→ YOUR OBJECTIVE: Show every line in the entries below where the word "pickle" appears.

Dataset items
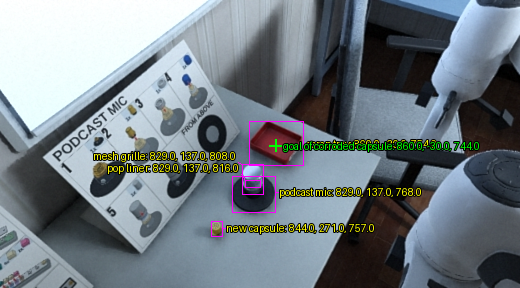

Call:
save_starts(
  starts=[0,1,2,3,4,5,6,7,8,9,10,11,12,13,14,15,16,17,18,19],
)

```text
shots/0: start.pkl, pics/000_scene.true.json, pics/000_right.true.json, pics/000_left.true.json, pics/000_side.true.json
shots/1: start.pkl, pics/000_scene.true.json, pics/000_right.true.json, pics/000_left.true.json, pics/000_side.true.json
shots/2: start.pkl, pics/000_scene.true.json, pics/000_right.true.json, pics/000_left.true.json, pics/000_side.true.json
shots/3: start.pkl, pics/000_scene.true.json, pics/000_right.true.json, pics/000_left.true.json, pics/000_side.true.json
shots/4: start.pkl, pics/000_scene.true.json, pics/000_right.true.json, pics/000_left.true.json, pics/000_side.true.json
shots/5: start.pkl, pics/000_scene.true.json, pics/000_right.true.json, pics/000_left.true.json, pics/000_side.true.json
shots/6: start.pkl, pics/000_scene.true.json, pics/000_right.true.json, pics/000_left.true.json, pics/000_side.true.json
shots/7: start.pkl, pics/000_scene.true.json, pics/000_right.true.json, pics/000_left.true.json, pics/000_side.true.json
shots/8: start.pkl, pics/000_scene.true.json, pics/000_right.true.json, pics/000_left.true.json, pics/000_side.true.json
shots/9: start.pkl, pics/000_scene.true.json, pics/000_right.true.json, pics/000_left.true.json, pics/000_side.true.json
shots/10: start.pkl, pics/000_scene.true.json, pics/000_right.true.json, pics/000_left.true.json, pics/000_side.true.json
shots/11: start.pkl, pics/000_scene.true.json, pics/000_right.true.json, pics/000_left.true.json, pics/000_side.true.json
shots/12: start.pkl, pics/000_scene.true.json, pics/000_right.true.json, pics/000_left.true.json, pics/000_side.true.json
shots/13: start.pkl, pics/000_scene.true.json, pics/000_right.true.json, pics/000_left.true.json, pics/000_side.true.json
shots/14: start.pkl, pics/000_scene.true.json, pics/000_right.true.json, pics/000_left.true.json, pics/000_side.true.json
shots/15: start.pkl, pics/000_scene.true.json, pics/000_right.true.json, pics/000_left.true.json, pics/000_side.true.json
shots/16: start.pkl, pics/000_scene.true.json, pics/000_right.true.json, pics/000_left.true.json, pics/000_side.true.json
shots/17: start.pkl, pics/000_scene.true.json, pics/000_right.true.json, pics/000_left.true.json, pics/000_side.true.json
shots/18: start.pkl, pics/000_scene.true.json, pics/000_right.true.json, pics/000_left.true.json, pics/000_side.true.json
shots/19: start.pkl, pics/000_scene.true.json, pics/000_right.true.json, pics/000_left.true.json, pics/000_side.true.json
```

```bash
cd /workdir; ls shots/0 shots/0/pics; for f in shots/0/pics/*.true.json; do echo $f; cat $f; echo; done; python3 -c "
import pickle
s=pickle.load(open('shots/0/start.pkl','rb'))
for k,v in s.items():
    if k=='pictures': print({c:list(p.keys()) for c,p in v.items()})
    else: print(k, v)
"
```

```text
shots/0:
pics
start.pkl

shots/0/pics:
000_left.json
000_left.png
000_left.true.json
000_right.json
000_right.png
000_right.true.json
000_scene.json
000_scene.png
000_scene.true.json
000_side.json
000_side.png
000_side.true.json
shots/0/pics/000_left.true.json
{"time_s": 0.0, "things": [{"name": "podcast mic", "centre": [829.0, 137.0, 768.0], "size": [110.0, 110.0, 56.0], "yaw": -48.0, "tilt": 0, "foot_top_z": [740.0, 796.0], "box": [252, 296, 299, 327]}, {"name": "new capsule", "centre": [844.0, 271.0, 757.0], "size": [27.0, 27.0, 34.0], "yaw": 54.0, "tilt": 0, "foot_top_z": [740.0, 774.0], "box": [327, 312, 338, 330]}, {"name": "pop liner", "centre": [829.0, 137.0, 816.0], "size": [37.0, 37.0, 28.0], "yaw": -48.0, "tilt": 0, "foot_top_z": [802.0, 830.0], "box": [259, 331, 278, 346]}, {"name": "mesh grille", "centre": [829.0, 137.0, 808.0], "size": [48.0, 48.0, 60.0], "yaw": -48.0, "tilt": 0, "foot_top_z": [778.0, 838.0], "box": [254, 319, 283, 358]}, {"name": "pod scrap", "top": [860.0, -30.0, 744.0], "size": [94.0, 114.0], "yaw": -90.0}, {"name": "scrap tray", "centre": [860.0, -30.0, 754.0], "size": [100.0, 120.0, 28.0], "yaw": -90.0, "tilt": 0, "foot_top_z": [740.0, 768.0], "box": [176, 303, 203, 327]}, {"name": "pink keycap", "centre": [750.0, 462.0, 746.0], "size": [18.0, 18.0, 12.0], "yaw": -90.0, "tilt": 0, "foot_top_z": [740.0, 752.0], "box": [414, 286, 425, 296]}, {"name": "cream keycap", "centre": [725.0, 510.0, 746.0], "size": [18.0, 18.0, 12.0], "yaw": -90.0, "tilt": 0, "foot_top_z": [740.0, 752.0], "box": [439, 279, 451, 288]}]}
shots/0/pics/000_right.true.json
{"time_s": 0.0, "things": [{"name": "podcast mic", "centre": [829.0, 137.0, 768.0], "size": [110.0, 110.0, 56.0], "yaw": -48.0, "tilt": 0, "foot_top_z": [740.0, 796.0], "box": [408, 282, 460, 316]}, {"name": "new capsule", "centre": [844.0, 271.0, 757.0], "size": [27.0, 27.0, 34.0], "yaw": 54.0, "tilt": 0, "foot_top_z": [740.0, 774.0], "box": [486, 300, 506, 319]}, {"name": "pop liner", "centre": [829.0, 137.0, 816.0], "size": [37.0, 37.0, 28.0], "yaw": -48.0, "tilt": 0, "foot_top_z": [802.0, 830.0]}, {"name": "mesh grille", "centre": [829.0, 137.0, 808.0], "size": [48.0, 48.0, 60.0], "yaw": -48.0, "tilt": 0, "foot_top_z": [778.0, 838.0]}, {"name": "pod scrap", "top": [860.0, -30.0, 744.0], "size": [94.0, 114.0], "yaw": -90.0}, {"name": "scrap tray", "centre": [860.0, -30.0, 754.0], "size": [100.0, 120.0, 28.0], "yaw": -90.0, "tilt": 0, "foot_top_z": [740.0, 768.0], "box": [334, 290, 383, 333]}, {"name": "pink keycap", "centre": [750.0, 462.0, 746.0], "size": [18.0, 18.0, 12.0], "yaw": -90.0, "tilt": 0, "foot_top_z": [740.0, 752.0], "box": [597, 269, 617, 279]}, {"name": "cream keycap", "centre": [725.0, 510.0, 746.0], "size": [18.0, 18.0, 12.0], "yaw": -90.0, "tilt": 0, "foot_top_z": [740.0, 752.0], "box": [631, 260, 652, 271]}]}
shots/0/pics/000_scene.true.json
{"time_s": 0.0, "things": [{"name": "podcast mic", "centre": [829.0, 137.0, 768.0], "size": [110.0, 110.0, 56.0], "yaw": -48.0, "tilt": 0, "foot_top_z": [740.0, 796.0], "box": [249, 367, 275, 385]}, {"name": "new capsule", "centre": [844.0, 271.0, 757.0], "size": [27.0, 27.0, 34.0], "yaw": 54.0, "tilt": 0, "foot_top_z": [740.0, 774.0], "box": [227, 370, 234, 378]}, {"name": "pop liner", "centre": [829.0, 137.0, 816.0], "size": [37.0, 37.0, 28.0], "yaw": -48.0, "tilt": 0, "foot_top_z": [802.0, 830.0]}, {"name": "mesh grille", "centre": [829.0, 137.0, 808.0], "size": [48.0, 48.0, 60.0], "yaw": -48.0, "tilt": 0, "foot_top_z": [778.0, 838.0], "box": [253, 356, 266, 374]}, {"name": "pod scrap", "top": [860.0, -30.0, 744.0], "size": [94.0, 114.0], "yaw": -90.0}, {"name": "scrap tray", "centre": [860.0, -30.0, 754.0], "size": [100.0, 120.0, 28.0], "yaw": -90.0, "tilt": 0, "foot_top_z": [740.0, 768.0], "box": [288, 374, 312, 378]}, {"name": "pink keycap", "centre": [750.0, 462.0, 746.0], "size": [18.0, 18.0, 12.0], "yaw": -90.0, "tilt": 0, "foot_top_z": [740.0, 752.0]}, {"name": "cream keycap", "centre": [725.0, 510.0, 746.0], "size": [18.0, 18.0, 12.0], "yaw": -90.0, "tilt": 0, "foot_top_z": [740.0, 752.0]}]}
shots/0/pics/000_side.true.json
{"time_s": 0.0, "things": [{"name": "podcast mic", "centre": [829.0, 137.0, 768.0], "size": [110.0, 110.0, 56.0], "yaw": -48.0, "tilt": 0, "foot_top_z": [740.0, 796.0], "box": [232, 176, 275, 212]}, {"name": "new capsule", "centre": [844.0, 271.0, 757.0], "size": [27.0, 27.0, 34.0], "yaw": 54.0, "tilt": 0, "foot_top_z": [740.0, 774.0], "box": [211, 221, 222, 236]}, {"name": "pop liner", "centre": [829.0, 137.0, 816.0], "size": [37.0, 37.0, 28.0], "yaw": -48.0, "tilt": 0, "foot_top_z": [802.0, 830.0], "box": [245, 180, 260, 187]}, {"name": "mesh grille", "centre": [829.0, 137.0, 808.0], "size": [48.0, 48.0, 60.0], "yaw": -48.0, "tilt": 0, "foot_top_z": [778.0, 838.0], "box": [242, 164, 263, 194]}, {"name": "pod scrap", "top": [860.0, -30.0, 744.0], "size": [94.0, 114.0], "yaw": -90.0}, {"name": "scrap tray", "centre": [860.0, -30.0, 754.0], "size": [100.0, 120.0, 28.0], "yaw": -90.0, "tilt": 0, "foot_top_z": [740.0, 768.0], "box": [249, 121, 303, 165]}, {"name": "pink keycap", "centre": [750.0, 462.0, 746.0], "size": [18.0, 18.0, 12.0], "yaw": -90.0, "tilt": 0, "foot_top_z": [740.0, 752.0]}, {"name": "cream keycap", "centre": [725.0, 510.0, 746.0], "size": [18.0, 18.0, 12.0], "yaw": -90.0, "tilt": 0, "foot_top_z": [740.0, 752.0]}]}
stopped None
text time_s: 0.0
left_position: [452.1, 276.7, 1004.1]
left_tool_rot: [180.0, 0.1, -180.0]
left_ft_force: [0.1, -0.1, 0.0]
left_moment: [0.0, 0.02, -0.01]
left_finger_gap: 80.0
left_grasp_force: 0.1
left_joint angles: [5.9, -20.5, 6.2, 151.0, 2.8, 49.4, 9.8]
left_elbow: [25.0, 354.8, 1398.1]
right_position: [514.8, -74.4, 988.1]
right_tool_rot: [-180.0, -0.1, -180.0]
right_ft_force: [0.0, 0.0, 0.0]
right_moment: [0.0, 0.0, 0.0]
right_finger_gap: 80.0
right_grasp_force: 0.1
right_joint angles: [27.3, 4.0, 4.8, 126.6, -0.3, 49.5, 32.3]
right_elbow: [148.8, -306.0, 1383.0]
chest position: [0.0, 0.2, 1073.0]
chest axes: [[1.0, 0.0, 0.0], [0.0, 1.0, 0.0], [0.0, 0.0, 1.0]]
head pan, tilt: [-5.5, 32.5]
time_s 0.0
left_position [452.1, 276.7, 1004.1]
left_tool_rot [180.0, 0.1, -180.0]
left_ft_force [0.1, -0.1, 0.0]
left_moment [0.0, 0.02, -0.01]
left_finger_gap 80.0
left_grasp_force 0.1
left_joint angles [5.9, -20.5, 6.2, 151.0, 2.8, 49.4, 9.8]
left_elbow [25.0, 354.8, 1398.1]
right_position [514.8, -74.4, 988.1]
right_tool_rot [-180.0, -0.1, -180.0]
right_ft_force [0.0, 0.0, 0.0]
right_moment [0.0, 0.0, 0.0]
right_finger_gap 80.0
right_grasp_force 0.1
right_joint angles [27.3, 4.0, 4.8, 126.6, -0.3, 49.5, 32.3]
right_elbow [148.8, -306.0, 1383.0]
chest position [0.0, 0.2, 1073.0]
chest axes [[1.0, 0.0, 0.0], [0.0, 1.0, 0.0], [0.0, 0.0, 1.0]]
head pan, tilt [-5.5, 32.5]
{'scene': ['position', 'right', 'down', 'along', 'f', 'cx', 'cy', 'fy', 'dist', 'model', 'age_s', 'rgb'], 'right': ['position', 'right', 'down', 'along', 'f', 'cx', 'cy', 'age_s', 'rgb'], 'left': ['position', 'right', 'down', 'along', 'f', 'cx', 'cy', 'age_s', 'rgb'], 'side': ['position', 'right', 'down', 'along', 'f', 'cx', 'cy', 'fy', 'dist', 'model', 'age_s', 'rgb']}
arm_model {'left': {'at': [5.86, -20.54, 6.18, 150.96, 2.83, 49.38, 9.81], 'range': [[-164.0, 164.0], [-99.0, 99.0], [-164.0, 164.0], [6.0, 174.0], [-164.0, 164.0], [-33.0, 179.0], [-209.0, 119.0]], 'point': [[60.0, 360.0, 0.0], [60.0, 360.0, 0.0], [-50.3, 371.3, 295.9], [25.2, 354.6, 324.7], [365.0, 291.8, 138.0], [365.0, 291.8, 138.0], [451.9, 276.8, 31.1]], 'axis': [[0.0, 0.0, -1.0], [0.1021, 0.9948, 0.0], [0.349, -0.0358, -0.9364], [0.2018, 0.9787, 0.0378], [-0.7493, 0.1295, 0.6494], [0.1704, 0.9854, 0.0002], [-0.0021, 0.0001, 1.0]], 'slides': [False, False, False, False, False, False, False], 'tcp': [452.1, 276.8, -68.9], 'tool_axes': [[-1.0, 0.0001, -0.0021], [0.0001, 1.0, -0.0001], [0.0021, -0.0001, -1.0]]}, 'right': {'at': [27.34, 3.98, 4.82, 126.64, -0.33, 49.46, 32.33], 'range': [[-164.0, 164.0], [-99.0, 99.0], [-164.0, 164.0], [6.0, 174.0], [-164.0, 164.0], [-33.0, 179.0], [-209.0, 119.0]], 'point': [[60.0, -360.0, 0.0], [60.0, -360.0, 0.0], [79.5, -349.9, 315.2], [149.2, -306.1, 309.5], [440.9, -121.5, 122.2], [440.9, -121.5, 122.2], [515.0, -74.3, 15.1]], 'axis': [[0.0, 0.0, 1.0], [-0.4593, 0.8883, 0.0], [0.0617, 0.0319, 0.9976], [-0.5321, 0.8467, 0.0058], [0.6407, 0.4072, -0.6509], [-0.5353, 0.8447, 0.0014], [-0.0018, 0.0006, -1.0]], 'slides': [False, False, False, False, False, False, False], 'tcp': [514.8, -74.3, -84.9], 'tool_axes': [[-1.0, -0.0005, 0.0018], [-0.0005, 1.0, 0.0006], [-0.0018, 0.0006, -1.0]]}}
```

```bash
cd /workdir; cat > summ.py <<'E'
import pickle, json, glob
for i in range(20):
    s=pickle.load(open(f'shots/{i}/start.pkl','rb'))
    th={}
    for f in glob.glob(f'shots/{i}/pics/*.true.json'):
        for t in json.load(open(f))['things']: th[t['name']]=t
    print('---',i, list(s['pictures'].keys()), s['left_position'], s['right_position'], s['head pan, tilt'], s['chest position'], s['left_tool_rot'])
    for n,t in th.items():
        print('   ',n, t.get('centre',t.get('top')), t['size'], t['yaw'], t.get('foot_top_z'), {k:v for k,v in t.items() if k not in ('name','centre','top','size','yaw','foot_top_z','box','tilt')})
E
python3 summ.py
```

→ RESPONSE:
import pickle
s=pickle.load(open('shots/0/start.pkl','rb'))
import pickle, json, glob
    s=pickle.load(open(f'shots/{i}/start.pkl','rb'))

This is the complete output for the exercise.